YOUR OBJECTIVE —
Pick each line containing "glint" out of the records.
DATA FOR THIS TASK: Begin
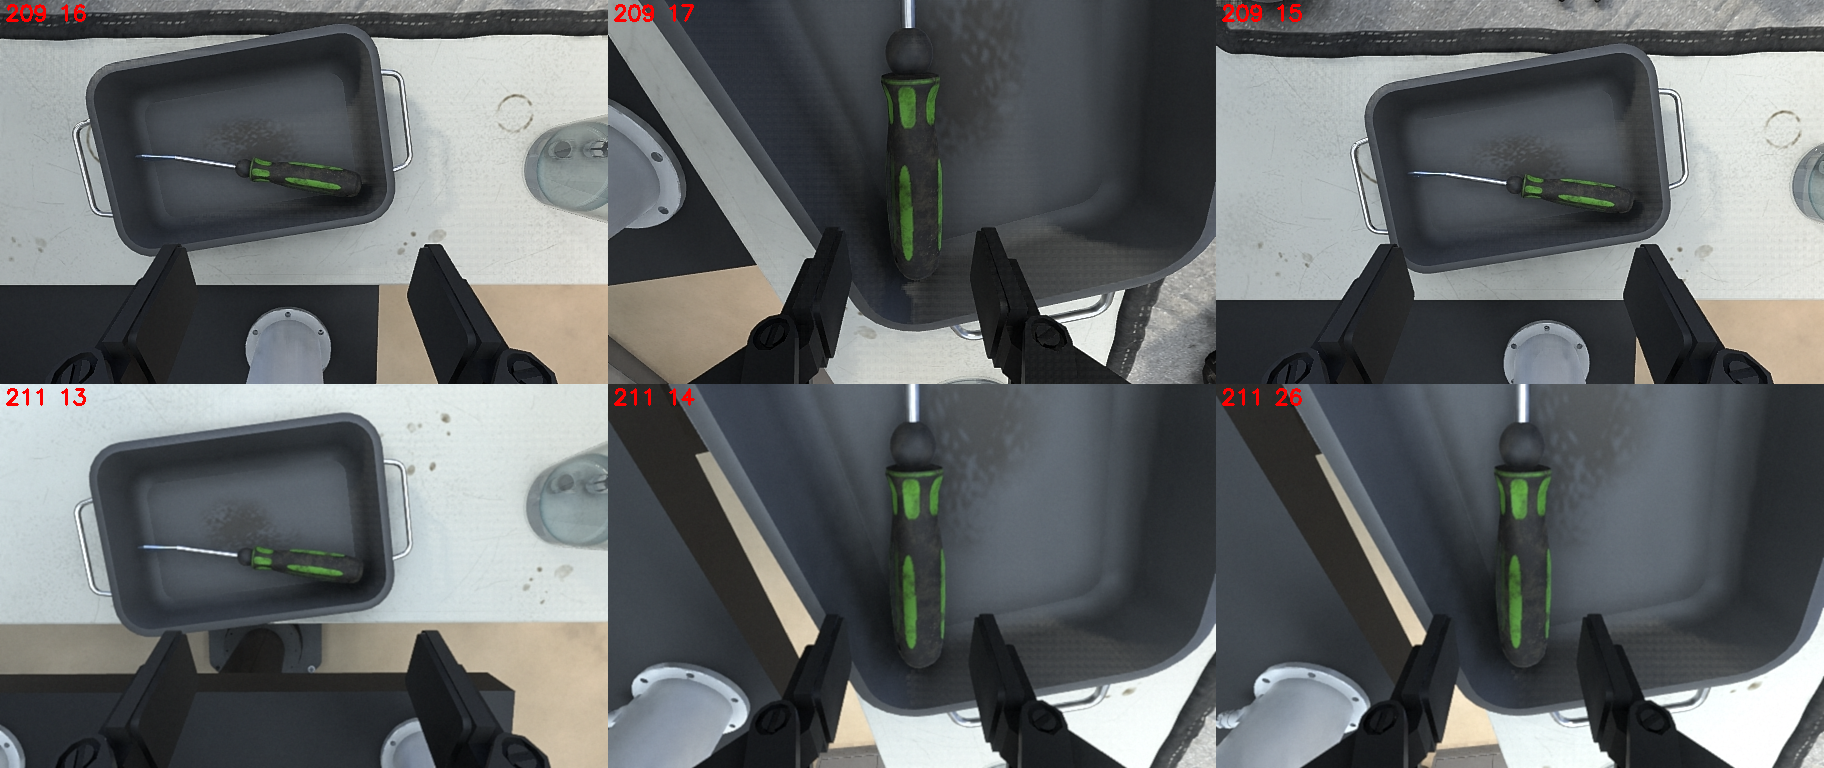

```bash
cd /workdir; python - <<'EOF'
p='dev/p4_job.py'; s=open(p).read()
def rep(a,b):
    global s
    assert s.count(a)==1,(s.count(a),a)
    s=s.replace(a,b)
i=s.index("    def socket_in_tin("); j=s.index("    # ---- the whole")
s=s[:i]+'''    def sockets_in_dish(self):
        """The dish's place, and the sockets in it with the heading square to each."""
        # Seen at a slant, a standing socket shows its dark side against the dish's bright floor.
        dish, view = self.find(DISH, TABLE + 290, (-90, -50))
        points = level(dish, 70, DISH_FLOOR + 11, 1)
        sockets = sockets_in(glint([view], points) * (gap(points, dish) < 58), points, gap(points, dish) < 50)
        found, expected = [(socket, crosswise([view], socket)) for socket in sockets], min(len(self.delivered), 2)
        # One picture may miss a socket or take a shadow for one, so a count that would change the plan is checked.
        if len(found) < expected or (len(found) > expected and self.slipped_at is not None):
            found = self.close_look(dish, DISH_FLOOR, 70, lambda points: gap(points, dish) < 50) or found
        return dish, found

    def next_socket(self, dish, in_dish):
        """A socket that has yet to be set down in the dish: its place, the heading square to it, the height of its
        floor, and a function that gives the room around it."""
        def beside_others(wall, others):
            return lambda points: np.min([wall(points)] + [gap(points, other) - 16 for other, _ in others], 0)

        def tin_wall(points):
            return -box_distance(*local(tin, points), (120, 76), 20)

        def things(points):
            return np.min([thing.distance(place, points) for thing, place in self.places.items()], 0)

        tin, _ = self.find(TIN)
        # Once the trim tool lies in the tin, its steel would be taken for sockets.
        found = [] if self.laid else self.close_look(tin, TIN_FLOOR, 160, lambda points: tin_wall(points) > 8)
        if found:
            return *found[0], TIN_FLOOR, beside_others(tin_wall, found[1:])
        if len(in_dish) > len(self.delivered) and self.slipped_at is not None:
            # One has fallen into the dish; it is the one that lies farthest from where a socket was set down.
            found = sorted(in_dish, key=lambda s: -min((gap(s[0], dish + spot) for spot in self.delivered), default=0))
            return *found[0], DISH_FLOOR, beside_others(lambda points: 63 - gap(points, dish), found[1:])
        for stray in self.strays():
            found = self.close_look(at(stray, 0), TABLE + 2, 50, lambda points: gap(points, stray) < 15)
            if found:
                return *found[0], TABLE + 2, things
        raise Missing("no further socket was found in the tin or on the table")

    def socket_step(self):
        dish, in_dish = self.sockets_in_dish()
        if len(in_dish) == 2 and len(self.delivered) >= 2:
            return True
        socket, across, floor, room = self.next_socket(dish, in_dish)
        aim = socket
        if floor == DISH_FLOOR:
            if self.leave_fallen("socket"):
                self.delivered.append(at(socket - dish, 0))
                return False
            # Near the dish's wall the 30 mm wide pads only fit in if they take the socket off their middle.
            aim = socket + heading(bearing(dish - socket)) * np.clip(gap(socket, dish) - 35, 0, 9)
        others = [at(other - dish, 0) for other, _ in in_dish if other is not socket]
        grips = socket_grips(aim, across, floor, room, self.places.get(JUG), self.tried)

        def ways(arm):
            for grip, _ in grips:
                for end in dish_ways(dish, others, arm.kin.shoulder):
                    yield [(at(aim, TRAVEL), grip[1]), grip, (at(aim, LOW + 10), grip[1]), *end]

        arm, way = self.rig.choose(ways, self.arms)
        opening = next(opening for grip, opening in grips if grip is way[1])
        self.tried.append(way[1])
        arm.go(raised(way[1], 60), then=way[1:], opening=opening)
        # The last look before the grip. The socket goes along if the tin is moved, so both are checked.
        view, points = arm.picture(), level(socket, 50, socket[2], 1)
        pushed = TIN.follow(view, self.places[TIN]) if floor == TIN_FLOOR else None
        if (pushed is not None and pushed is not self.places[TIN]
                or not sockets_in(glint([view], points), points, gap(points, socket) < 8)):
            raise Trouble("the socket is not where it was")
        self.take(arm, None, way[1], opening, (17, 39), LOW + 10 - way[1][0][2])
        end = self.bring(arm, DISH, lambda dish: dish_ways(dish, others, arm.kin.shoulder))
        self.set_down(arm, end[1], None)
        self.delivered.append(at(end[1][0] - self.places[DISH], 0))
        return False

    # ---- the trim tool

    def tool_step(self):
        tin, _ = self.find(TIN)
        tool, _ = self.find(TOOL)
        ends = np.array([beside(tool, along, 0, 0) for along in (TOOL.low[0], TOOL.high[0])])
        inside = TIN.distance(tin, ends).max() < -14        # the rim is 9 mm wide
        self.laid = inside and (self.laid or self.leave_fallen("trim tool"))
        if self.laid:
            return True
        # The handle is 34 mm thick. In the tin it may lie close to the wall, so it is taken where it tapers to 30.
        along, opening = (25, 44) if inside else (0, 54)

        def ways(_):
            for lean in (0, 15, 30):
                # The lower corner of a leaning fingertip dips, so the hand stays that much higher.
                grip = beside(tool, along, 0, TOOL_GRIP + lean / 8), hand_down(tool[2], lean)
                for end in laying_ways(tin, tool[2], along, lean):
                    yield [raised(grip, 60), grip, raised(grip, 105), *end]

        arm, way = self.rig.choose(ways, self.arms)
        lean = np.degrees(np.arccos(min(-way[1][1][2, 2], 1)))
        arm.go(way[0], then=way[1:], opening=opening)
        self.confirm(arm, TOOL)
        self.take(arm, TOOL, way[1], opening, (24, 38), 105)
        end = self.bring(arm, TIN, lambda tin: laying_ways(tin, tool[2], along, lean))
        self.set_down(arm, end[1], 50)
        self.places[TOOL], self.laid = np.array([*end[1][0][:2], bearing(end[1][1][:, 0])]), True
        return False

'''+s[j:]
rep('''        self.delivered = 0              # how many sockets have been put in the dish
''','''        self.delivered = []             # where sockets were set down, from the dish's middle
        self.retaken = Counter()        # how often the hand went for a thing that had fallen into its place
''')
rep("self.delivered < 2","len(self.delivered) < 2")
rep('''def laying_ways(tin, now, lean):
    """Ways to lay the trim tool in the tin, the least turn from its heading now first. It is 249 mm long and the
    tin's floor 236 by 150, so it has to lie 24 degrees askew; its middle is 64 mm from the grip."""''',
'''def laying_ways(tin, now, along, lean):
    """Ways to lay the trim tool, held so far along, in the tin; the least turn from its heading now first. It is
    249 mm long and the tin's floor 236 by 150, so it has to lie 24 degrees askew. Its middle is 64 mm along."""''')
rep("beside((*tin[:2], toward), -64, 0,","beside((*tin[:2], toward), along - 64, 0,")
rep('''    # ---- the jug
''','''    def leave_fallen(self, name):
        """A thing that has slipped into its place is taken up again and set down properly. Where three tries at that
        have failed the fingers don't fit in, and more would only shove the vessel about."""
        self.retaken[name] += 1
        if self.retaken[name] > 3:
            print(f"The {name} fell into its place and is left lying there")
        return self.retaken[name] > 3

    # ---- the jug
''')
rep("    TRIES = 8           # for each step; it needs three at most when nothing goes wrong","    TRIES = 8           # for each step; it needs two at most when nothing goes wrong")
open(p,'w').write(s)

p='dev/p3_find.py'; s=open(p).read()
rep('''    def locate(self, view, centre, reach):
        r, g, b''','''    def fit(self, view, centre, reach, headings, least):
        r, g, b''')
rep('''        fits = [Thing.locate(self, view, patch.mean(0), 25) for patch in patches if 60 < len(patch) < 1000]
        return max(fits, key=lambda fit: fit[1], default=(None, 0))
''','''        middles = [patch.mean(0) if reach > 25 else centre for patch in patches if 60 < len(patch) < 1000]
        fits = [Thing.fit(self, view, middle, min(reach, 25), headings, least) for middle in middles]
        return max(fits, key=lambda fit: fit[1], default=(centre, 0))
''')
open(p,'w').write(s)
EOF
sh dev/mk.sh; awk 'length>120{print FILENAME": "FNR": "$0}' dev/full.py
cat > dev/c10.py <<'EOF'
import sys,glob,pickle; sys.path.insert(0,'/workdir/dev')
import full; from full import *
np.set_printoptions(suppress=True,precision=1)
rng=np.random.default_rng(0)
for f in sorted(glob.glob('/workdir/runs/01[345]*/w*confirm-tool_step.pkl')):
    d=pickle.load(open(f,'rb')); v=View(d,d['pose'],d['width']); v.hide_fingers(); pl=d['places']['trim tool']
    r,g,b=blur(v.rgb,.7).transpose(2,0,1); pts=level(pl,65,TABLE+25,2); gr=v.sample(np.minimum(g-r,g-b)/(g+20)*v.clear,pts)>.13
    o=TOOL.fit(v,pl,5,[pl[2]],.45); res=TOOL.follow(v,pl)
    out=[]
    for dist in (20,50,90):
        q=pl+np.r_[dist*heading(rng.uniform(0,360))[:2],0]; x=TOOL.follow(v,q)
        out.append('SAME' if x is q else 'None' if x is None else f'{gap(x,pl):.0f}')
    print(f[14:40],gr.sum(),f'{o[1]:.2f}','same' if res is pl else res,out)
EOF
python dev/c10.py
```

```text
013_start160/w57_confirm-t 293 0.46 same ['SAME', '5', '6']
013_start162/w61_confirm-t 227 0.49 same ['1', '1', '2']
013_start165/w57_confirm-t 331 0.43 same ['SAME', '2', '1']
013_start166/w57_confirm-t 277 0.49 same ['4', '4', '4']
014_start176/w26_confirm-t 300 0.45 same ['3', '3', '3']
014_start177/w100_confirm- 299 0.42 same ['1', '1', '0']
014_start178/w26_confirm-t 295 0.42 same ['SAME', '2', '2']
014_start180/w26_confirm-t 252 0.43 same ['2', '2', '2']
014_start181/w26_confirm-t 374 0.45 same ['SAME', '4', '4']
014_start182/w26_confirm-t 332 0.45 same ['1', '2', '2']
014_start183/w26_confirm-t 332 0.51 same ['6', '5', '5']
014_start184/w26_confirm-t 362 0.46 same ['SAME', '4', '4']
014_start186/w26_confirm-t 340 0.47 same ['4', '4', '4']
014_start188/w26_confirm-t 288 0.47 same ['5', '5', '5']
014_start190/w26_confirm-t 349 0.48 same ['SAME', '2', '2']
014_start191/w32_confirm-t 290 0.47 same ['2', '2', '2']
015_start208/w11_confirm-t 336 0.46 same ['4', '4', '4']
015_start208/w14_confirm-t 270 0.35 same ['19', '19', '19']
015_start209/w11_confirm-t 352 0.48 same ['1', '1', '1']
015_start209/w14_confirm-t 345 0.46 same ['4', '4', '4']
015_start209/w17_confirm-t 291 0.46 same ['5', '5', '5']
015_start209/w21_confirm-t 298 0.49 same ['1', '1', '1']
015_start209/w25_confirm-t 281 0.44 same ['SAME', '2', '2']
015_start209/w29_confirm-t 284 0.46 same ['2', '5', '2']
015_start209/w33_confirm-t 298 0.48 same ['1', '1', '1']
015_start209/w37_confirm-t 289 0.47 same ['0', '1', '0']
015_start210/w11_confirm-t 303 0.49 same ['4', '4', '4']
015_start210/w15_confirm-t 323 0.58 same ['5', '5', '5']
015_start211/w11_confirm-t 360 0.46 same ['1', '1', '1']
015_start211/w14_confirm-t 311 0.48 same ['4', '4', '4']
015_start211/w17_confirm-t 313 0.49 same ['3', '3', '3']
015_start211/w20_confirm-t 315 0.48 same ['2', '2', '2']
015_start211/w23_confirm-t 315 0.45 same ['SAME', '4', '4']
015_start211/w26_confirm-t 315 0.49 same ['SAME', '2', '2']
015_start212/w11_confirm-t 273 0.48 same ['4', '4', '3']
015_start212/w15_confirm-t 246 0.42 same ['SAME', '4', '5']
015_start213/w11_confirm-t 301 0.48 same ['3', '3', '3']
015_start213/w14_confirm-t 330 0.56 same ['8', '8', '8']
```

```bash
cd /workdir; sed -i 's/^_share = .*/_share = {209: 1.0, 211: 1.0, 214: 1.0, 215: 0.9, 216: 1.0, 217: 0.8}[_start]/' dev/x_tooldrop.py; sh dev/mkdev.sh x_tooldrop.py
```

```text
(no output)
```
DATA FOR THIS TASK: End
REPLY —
        sockets = sockets_in(glint([view], points) * (gap(points, dish) < 58), points, gap(points, dish) < 50)
                or not sockets_in(glint([view], points), points, gap(points, socket) < 8)):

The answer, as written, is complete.